Norman elementary school assigns books sympathetic to illegal immigration
As much as I support Ryan Walters’ attempts to root out leftist ideology from our classrooms, it appears that the most damaging instances are flying completely under the radar, and finding their way into the classroom without anyone noticing.
A recent example of how students are being exposed to left-wing ideas is two books that have been assigned to fifth grade students at McKinley Elementary in their advanced reading course: “The Path to Paper Son”, by Grant Din, and “Louis Share Kim”, by Barbara D. Krasner. Both books can be listened to in their entirety in the YouTube link provided.
The books are fictionalized accounts of how Chinese immigrants in the 19th century tricked American immigration officials into allowing illegal Chinese immigrants to gain US citizenship by falsely claiming that Chinese nationals were a part of their family. The books paint a sympathetic portrait of this dishonest tactic, justifying it on the grounds that living in China was too dangerous for these Chinese citizens, and so they must immigrate to the US by any means necessary on humanitarian grounds.
The books are a part of the MyView Literacy program that is used as the primary curriculum at Norman Public Schools, and I believe the primary pipeline through which this political ideology is infiltrating our schools and reaching our students’ minds.
Are these books appropriate for impressionable elementary students? How will these books alter the worldview of young American children, particularly how it relates to our modern immigration crisis? We are experiencing the greatest crisis of illegal immigration that this country has experienced in decades, and justifications for allowing it to continue are identical with the justifications for the Chinese immigration described in these books.
The MyView curriculum appears designed to foster an emotional judgment of immigration long before the true facts of the negative effects of invasion-level immigration reaches our children, and long before they’ve developed the capacity and maturity to understand them. As we know, a deeply-held emotional prejudice will easily overpower facts learned later.
The implicit moral of these two books is that it is okay to allow illegal immigration, even if it means breaking the law, if doing so allows foreign illegals to escape homeland for a better life.
Is this really a lesson that we want our kids learning in school? This is virtually identical to the justifications used today by our leftist-dominated political and humanitarian institutions, that have allowed millions of unvetted and undocumented migrants to flow unimpeded into our country, with tens of thousands of Venezuelans, Haitians, and other nationals given automatic parole and flown in to the US to be settled in unsuspecting communities, bringing cultures, habits, and even crime, that are incompatible with the American communities that are forced to contend with these newcomers.
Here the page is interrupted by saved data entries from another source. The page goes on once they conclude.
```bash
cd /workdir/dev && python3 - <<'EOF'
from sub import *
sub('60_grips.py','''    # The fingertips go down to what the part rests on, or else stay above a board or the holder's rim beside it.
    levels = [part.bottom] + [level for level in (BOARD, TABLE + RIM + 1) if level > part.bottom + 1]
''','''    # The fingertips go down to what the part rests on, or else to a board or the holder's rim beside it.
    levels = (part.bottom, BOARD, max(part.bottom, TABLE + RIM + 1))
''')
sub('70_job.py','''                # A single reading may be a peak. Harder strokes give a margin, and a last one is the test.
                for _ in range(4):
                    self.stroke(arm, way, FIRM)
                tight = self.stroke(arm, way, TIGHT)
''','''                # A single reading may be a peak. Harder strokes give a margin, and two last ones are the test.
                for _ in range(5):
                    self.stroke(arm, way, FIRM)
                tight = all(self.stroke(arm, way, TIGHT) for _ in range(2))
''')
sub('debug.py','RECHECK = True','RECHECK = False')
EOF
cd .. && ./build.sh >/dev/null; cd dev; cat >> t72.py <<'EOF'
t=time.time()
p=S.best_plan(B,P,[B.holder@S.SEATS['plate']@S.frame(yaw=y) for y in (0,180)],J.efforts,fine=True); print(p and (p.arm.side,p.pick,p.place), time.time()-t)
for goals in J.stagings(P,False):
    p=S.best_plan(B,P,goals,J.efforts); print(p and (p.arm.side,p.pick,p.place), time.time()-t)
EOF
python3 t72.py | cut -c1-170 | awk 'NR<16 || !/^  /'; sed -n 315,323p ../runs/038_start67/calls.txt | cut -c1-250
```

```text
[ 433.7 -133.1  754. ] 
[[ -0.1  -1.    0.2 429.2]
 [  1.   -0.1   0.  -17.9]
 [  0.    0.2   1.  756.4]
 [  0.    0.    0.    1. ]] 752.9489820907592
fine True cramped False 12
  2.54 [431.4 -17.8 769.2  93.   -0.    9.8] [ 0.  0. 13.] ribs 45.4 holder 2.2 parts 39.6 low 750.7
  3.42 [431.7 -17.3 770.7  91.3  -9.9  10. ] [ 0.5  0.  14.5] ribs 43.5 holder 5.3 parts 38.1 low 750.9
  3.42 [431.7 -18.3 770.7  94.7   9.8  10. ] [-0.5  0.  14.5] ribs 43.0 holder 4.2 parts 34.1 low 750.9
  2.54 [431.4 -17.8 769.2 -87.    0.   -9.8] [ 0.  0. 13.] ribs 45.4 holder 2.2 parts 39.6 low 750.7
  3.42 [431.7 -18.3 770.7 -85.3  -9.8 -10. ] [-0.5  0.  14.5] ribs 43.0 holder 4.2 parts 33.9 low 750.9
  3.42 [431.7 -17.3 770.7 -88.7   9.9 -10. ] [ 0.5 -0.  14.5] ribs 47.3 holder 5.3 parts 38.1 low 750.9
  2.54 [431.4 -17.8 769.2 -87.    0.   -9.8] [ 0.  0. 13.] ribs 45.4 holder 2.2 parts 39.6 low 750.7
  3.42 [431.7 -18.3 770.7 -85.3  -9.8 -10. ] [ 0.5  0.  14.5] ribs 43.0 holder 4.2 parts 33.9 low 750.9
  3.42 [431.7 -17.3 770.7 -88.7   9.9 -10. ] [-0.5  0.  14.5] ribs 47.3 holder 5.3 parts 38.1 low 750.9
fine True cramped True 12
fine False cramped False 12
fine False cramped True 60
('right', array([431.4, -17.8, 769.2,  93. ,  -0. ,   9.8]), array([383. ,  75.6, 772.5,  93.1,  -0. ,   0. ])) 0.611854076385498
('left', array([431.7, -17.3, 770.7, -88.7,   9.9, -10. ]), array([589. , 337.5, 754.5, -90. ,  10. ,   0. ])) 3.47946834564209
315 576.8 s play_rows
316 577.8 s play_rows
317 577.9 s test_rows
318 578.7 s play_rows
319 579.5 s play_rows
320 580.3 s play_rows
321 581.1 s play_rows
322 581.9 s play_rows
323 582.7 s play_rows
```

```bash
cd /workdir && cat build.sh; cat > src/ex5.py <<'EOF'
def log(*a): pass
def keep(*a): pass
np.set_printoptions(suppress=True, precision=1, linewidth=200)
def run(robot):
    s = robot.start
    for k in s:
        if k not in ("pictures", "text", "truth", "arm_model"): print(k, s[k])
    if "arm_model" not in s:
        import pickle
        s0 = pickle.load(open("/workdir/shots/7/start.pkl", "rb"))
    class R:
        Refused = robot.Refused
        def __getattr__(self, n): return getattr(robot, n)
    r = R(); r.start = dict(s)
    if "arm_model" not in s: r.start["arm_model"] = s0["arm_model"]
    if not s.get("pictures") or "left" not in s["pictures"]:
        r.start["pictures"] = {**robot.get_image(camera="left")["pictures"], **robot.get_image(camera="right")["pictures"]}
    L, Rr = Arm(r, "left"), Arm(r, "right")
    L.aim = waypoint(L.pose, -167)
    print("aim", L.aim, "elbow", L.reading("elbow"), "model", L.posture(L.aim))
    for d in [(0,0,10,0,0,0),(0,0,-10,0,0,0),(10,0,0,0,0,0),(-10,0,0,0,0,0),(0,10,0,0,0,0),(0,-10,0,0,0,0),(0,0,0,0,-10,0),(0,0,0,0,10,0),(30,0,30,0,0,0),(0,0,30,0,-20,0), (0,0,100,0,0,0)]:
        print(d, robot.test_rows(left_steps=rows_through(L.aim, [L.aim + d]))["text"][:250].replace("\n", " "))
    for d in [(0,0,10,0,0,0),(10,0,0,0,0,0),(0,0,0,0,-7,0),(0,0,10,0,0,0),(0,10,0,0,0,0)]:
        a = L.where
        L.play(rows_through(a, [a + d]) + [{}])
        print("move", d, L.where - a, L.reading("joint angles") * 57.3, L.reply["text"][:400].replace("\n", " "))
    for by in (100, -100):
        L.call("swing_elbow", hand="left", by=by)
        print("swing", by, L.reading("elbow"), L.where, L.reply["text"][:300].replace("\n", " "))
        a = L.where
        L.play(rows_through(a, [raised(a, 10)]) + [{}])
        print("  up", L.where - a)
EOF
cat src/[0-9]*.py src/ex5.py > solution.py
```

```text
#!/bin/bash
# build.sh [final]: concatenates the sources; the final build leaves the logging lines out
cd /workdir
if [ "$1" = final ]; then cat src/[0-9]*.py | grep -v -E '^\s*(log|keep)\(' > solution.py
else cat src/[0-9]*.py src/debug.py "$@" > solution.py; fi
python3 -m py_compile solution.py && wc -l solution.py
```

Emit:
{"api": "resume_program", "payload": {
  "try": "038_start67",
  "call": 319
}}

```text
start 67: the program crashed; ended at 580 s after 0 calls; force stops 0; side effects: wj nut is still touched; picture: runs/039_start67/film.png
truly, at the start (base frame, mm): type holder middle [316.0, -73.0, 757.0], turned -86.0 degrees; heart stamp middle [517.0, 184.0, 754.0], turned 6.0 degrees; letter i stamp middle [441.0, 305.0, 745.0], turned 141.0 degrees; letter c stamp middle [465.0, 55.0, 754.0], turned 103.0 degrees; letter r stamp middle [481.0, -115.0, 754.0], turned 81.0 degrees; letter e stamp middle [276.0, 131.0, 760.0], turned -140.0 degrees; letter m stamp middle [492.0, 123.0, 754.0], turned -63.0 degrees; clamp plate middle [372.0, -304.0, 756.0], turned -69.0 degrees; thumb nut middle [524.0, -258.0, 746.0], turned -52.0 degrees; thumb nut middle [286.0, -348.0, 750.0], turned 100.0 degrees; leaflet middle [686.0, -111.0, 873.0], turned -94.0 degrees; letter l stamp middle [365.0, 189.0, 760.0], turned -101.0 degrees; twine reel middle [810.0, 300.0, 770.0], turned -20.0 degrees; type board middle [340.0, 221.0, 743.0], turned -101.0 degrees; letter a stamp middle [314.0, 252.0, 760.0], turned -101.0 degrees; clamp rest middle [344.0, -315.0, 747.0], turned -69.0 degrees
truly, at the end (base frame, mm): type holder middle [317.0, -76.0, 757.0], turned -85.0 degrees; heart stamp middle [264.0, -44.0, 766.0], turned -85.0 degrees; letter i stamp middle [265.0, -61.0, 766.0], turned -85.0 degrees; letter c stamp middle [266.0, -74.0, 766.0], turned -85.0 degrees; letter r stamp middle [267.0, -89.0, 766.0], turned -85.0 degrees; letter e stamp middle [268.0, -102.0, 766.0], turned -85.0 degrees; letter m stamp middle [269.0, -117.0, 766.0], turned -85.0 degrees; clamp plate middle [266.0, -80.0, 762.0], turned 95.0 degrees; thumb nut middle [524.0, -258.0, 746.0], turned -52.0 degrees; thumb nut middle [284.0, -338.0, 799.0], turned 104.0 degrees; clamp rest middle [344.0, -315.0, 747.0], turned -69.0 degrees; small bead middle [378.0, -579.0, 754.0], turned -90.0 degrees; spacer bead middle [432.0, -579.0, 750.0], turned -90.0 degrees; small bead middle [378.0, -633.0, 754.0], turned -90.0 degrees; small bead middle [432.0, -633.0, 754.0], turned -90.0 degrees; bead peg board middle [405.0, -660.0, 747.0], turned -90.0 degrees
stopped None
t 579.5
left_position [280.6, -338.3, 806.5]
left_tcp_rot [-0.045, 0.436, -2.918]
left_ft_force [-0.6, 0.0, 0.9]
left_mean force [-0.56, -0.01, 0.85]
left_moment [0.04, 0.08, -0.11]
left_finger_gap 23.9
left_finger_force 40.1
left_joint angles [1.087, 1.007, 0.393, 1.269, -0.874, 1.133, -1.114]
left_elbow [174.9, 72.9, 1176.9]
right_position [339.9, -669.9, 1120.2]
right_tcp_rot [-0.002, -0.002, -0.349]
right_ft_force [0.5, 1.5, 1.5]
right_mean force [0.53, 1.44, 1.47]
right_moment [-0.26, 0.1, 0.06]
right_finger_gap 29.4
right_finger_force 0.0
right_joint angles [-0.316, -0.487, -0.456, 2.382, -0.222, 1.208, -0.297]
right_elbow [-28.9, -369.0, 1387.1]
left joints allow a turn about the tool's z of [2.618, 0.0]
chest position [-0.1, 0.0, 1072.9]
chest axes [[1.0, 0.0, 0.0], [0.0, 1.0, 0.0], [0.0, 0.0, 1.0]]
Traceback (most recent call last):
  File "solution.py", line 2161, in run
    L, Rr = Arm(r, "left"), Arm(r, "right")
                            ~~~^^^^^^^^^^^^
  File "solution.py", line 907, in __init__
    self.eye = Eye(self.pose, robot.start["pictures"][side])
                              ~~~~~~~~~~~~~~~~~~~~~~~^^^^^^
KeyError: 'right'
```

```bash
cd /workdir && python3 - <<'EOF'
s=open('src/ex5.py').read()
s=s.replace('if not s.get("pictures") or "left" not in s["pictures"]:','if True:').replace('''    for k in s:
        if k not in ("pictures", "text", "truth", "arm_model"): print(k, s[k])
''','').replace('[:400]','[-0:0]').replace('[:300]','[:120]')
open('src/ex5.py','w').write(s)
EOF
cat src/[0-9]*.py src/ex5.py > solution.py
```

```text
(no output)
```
Books like this smuggle a pro-immigration worldview into our classrooms right under our noses, molding the worldview of our children to automatically support the waves of immigration, and opposing any attempts to stop the flood.
I would urge Ryan Walters to, instead of pushing bibles and chaplains in our schools, instead thoroughly scour the current reading curriculum, primarily MyView Literacy, for political activism disguised as ordinary reading material. This is the overriding manner in which leftist orthodoxy is finding its way into our schools, and it must be rooted out.
The same goes for the Second Step Social-Emotional Learning curricula. SEL has smuggled in leftist ideology far more successfully than any other curriculum, and yet there has been no state-wide effort to sift through this curriculum with a fine-tooth comb and ban it outright.
With our state reading levels sitting at embarrassing levels, why should SEL and other forms of stealth political activism be given priority? Why is there not a concerted effort to focus like a laser on real literacy and math proficiency, or, God forbid, typing proficiency? In our computer age, typing proficiency is vital, and yet a typing class has not been offered to my children in either elementary or middle school.
Our priorities are totally out of whack, and as a result we’re condemning our children to a diminished future.